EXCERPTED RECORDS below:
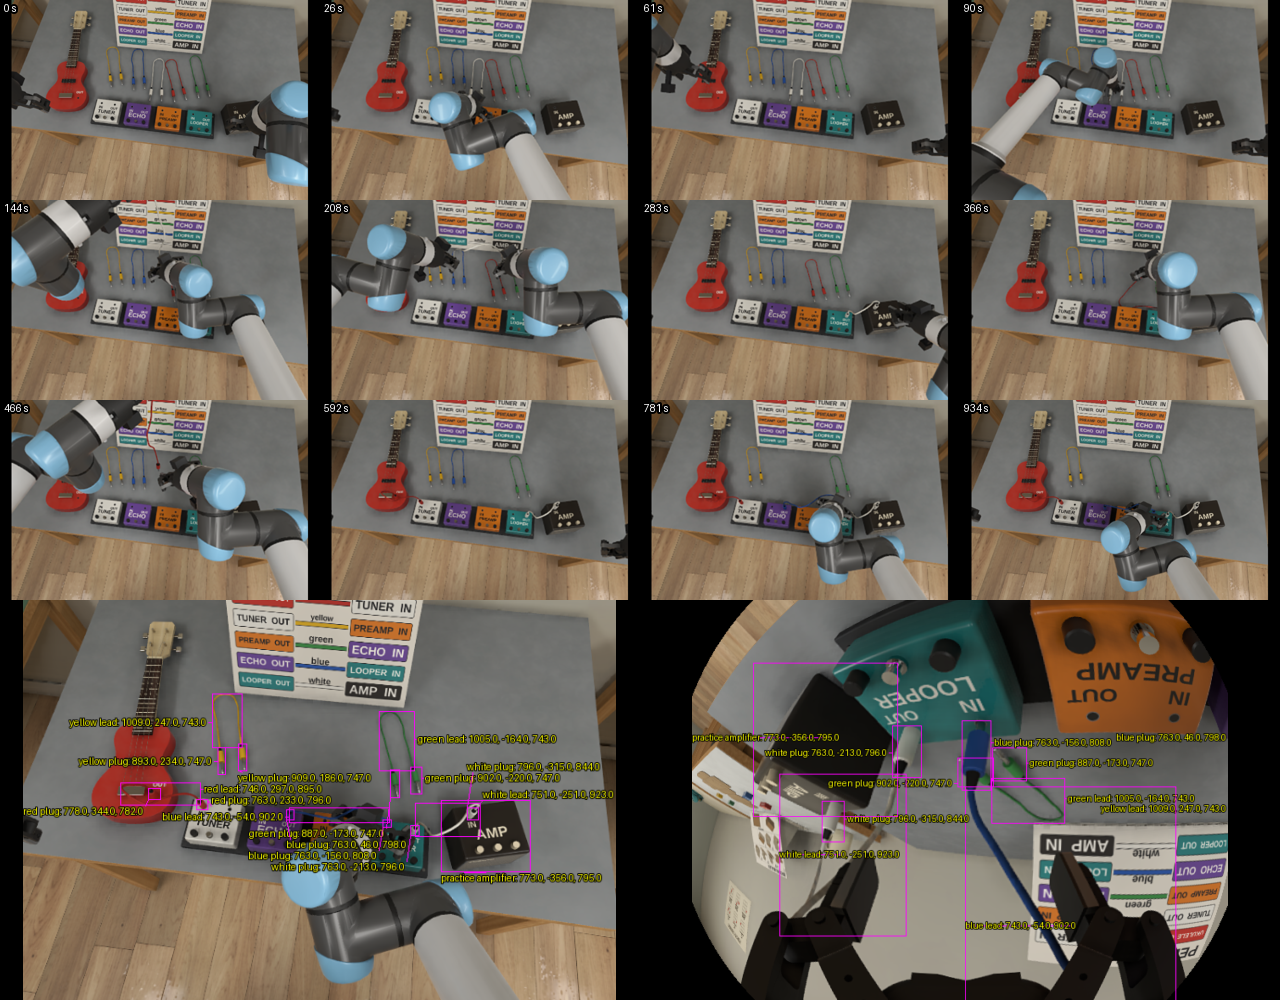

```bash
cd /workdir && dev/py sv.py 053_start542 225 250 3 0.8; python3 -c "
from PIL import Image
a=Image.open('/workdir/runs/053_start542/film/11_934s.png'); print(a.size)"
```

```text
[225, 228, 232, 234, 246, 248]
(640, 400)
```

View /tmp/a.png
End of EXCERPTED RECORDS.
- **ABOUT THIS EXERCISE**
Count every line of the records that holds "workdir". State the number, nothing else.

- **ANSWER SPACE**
2